In 1937, four years after repealing Prohibition, the federal government criminalized hemp and its sister plant, marijuana. Yet, even while outlawing it, the government still consumed a great deal of hemp, needing its fiber for the miles of rope used by the Navy, which grew its hemp on plantations in the Philippines, an American territory, until Japan attacked in December 1941. In the days just after Pearl Harbor, America lost its sole supplier of hemp when it lost the Philippines. So, at the dawn of the war, the Navy was taxed not only with rebuilding its Pacific fleet but also with resupplying that fleet with rope made from the fiber that Congress had outlawed four years before.

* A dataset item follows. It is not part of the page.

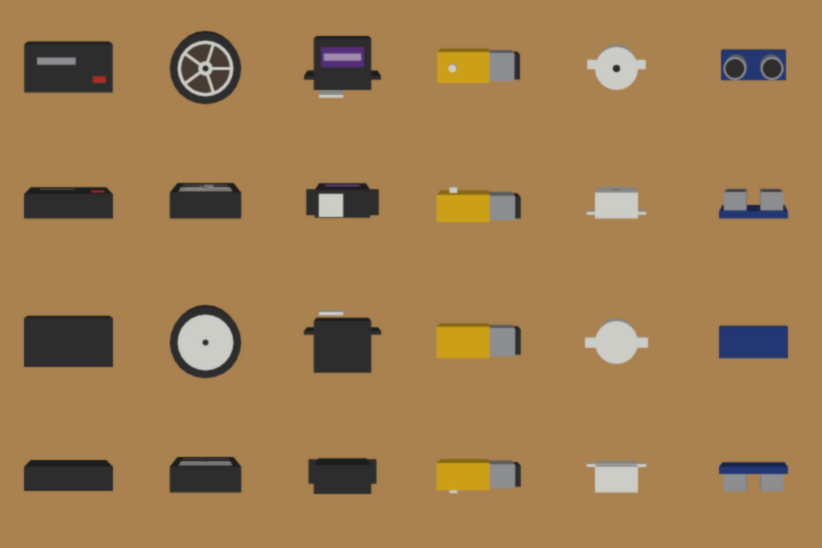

While women grew victory gardens and Boy Scouts collected tires and tin, farmers across America raised hemp for the war effort at the request of the federal government. Farms across the Midwest and South grew mountains of the tall green plants and then packed them off by the truckloads to warehouses. From there, hemp was shipped by rail to processing plants where it was turned into the rope necessary for the Allied naval victories in the Pacific and European fronts. Of the nine states that grew hemp for the war, the government asked only Kentucky for its seed, which it then planted in tropical places with longer growing seasons, like Brazil and Hawaii. In 1942, the US government asked Marion County to produce enough seed for five hundred thousand acres of hemp, roughly enough for 453,750 football fields.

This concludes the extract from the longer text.